Minimax Demographic Group Fairness in Federated Learning
Papadaki, Afroditi, Martinez, Natalia, Bertran, Martin, Sapiro, Guillermo, Rodrigues, Miguel
–arXiv.org Artificial Intelligence
Machine learning models are being increasingly adopted to make decisions in a range of domains, such as finance, insurance, medical diagnosis, recruitment, and many more [2]. Therefore, we are often confronted with the need - sometimes imposed by regulatory bodies - to ensure that such machine learning models do not lead to decisions that discriminate individuals from a certain demographic group. The development of machine learning models that are fair across different (demographic) groups has been well studied in traditional learning setups where there is a single entity responsible for learning a model based on a local dataset holding data from individuals of the various groups.
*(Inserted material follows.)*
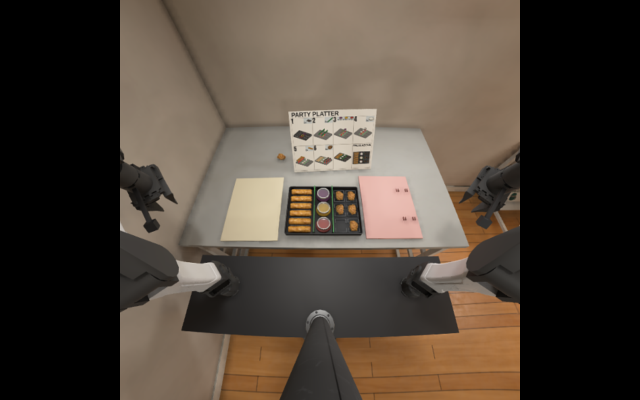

However, there are settings where the data representing different demographic groups is spread across multiple entities rather than concentrated on a single entity/server. For example, consider a scenario where various hospitals wish to learn a diagnostic machine learning model that is fair (or performs reasonably well) across different demographic groups but each hospital may only contain training data from certain groups because - in view of its geo-location - it serves predominantly individuals of a given demographic [5]. This new setup along with the conventional centralized one are depicted in Figure 1.